College is all about finding that certain balance. A balance of friends, homework, extracurriculars and then on top of it all, somehow finding a spare few hours to get a good night’s sleep. Most of us find ourselves tired all day and wide-awake at night. If you are anything like me, you rely on an unhealthy amount of caffeine to get you through the day. But some quality snooze time is one of the most important parts of the day. To help get your sleep schedule back on track, here are some tips:

1. Learn the art of a nap

Luckily for us students, our class schedule typically allows some free time for naps. To prevent grogginess after waking up or not being tired at night, one must learn the art of a nap. One-hour naps are a no-no.

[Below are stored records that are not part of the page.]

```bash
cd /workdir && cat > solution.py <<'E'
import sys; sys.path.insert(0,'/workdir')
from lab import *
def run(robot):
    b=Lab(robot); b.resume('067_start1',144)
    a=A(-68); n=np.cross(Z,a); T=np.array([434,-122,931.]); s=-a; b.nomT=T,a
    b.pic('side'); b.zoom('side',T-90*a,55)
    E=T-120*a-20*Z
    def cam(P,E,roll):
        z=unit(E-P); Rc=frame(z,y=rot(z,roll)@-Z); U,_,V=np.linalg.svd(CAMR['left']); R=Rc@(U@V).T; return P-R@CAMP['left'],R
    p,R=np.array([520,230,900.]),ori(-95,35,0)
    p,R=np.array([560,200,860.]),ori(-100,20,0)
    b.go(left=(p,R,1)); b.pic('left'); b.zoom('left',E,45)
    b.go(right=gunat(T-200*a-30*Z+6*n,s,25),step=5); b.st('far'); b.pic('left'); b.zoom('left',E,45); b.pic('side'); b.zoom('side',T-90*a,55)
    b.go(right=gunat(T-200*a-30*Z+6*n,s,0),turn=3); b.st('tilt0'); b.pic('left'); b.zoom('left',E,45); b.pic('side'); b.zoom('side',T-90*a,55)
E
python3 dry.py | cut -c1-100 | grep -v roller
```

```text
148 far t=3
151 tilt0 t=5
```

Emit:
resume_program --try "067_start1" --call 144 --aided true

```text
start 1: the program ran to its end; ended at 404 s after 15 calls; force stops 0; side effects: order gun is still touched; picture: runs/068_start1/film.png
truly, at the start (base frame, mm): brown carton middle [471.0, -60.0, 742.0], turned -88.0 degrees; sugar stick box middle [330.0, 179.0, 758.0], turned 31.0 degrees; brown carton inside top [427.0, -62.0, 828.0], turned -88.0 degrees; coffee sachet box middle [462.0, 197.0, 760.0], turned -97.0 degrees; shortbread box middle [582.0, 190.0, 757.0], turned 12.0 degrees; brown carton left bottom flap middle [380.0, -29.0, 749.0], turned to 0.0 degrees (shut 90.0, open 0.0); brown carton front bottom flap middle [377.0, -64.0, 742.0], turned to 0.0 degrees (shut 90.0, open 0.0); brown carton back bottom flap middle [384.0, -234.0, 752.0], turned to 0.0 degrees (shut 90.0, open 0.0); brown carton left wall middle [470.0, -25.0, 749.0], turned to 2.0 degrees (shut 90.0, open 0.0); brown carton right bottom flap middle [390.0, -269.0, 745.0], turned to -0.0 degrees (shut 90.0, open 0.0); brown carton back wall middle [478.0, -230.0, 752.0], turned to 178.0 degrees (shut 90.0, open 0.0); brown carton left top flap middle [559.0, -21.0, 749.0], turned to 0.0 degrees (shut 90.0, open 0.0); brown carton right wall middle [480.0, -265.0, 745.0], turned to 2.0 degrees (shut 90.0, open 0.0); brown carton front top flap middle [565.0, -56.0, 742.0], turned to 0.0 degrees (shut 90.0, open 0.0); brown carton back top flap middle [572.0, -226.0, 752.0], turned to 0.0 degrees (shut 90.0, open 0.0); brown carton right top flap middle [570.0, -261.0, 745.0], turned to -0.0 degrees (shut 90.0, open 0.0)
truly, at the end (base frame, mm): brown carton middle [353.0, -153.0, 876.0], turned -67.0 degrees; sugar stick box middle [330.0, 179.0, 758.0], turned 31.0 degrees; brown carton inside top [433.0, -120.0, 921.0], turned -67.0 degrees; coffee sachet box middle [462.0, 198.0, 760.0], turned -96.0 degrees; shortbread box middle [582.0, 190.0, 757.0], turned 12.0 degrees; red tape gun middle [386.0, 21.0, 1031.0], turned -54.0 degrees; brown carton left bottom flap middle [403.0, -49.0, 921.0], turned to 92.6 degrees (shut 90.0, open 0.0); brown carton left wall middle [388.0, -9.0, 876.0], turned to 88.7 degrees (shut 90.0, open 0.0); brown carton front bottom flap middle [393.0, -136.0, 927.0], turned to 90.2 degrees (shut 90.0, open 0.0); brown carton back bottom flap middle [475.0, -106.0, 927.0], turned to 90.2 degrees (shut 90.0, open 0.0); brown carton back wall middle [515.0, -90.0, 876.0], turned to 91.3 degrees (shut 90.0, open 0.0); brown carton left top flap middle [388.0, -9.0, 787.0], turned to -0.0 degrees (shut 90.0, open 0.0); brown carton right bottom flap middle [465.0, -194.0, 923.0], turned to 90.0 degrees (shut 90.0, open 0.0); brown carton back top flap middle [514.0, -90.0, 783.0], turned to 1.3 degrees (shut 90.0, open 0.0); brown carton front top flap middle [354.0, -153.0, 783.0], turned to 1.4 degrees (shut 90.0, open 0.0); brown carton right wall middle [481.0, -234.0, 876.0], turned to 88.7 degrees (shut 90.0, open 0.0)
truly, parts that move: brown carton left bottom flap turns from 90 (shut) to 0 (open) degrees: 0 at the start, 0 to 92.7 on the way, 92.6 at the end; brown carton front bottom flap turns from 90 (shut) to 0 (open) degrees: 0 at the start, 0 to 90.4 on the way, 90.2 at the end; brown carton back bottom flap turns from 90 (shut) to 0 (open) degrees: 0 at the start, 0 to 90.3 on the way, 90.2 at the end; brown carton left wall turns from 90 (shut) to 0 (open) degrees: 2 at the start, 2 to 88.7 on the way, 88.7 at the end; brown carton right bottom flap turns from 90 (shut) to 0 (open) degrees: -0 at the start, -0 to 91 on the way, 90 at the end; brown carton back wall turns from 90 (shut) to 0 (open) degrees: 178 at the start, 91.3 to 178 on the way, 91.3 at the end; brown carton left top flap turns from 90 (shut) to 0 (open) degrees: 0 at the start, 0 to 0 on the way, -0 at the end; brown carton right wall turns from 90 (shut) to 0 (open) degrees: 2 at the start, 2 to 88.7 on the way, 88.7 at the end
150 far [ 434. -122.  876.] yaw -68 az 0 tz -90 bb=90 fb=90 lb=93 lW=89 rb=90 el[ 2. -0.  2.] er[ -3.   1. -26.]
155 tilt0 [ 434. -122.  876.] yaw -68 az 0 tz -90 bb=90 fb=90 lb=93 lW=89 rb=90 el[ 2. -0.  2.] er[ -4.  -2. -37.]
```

The ideal is 10-26 minutes for the perfect power nap if you want to get back to work.

2. Set a regular sleep schedule

Pulling “all-nighters” is a college norm, but be careful not to resort to them too often. In order to get healthy sleep it is important to get into a routine. Go to bed at a regular time and try to consistently wake up at a regular time as well. I typically try to go to bed around 11pm most nights and wake up no later than 9am!

3. Cut down the caffeine!

I used to refuse to be a coffee drinker but now, I can barely go a study session without it. Caffeine consumers must be weary though, because it could prevent some good sleep later on. According to a study done by the Sleep Foundation, even drinking coffee 6 hours before bedtime is disruptive to your sleep.

4. Put away the technology

One of the biggest contributors to poor sleep is artificial lighting from electronics. These devices emit a blue wavelength that tricks our brains into thinking it’s daytime. Try to avoid sitting on your laptop, cellphone or iPad for too long before bed.

5. Work out wisely

 

Those who workout regularly report higher-quality shut-eye. It’s okay if running or lifting weights isn’t for you – a simple walk and enjoying scenery will help you sleep better! Be sure to get your exercise 3-4 hours before bedtime in case a post-workout energy burst hits you.